リモートプラズマユニット244eには、配線251が接続される。配線251の上流側には電源253が設けられ、リモートプラズマユニット244eと電源253の間には周波数整合器252が設けられる。電源253からの電力供給とともに、周波数整合器252によるマッチング用パラメータの調整を行い、リモートプラズマユニット244eでプラズマを生成する。なお、本実施形態においては、リモートプラズマユニット244e、配線251、周波数整合器252をまとめてプラズマ生成部と呼ぶ。プラズマ生成部に電源253を加えてもよい。
【0049】
主に、第二ガス供給管244a、MFC244c、バルブ244dにより、第二ガス供給系(以下「酸素含有ガス供給系」ともいう。)244が構成される。なお、第二ガス供給源244b、共通ガス供給管242を、第二ガス供給系244に含めて考えてもよい。
【0050】
(第三ガス供給系)
第三ガス供給管245aには、上流方向から順に、第三ガス源245b、MFC245cおよびバルブ245dが設けられている。そして、第三ガス供給管245aからは、不活性ガスが、MFC245c、バルブ245d、共通ガス供給管242を介して、シャワーヘッド230に供給される。
【0051】
不活性ガスは、例えば、窒素(N)ガスである。不活性ガスは、基板処理工程では、容器202やシャワーヘッド230内に留まったガスをパージするパージガスとして作用する。
【0052】
主に、第三ガス供給管245a、MFC245c、バルブ245dにより、第三ガス供給系245が構成される。なお、第三ガス供給源245b、共通ガス供給管242を、第三ガス供給系245に含めて考えてもよい。
【0053】
(排気系)
容器202の雰囲気を排気する排気系は、容器202に接続された複数の排気管を有する。具体的には、処理空間205に接続される排気管(第一排気管)262と、搬送空間206に接続される排気管(第二排気管)261とを有する。また、各排気管261,262の下流側には、排気管(第三排気管)264が接続される。なお、バッファ空間232に接続される排気管(第四排気管)263を設けてもよい。第四排気管263は、第三排気管264に接続される。
【0054】
排気管261は、搬送空間206の側方あるいは下方に設けられる。排気管261には、処理空間205内と搬送空間206内のいずれかまたは両方を所定の圧力に制御する圧力調整器であるAPC(Auto Pressure Controller)265が設けられる。APC265は、開度調整可能な弁体(図示せず)を有し、後述するコントローラ280からの指示に応じて排気管261のコンダクタンスを調整する。また、排気管261において、APC265の上流側には、搬送空間用第一排気バルブとしてのバルブ266が設けられる。
【0055】
排気管262は、処理空間205の側方に設けられる。排気管262には、処理空間205内を所定の圧力に制御する圧力制御器であるAPC(Auto Pressure Controller)267が設けられる。

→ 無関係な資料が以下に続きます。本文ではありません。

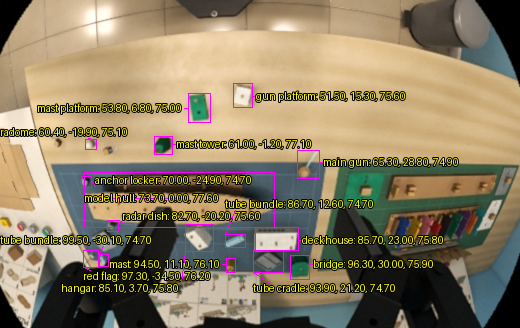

APC267は、開度調整可能な弁体(図示せず)を有し、後述するコントローラ280からの指示に応じて排気管262のコンダクタンスを調整する。また、排気管262において、APC267の上流側には、バルブ269が設けられる。排気管262、バルブ269、APC267をまとめて処理室排気系と呼ぶ。
【0056】
排気管263は、バッファ空間232に連通するよう、シャワーヘッド230に接続される。排気管263には、バルブ269が備えられる。排気管263、バルブ269をまとめてシャワーヘッド排気系と呼ぶ。
【0057】
排気管264には、ドライポンプ(DP:Dry Pump)270が設けられる。図示のように、排気管264には、その上流側から排気管263、排気管262、排気管261が接続され、さらにそれらの下流にDP270が設けられる。DP270は、排気管262、排気管263、排気管261のそれぞれを介してバッファ空間232、処理空間205および搬送空間206のそれぞれの雰囲気を排気する。上記した排気系の各バルブには、例えばエアバルブが用いられる。
【0058】
(コントローラ)
基板処理装置100は、当該基板処理装置100の各部の動作を制御するコントローラ280を有している。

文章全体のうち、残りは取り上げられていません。